Simple query trying to return billions of rows

We have a pretty simple query that took 33 minutes, 23 seconds and is trying to return almost 2 billion rows. It doesn’t match that many records in the DB.

Here’s the profile

d38ae1f1-0de4-4c1e-8e69-a033bf99607b.zip (2.1 MB)

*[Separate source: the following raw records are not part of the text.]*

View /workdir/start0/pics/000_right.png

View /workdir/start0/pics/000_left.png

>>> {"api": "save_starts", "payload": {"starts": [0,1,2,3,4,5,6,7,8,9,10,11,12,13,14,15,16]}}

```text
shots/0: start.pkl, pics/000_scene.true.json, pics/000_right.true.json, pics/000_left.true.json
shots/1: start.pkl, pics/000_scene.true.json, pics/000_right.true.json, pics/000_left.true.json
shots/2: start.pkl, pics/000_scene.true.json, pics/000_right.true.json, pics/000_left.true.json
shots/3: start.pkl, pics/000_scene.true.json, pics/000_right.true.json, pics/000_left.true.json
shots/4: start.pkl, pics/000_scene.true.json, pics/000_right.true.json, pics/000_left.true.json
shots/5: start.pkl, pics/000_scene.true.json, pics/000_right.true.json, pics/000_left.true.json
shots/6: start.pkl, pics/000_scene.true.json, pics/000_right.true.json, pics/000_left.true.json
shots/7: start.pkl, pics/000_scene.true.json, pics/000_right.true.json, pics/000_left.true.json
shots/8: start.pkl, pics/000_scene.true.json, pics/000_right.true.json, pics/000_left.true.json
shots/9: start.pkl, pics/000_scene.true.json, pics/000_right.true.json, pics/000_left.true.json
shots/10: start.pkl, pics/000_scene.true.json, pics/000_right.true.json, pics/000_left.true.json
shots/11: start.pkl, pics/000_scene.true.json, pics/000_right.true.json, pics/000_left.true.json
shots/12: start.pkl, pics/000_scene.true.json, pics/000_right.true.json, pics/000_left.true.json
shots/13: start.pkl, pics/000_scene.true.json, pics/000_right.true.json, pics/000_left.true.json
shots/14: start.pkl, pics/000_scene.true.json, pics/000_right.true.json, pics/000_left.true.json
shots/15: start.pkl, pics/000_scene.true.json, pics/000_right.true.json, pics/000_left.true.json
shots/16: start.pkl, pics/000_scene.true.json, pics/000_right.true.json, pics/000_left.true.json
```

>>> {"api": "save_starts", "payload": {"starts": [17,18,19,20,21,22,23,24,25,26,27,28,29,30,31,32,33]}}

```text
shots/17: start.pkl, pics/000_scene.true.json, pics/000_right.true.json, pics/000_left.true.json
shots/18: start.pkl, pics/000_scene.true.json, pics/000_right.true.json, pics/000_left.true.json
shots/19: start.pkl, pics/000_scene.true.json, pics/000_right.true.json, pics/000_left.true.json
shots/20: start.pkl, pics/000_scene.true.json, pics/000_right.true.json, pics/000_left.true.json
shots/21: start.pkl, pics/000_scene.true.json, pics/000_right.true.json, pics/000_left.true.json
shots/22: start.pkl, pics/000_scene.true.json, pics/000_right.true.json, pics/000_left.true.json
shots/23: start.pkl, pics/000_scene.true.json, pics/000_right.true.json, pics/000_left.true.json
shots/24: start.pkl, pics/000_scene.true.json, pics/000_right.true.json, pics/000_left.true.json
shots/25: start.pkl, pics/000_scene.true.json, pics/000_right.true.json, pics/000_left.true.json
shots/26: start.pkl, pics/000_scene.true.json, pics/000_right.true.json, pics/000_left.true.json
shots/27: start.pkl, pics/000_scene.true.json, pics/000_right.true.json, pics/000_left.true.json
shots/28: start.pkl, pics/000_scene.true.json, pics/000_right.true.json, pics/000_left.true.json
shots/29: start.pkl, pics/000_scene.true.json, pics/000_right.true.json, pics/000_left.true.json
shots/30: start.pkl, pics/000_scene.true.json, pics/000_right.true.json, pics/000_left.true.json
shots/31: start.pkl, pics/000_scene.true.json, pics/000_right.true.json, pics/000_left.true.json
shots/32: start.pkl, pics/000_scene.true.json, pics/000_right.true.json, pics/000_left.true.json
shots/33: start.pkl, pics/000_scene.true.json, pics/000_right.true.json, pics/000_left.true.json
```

This is running latest 3.0 of Dremio.

Hi @jhaynie

It looks like what is called an expanding and that can cause such behavior. See below on how your query progressed operator wise. It is always bottom up. We started at MAJOR FRAGMENT 25 JSON_SUB_SCAN (all the way to the bottom) and we were doing good until PROJECT MAJOR FRAGMENT 7 the PROJECT that had a result of 3,341 records. The subsequent HASH_JOIN, MAJOR FRAGMENT 6 has 1,545,905 but the output from the HASH_JOIN which is the PROJECT (MAJOR FRAGMENT 5) is 1,915,864,488 (~ 2B records)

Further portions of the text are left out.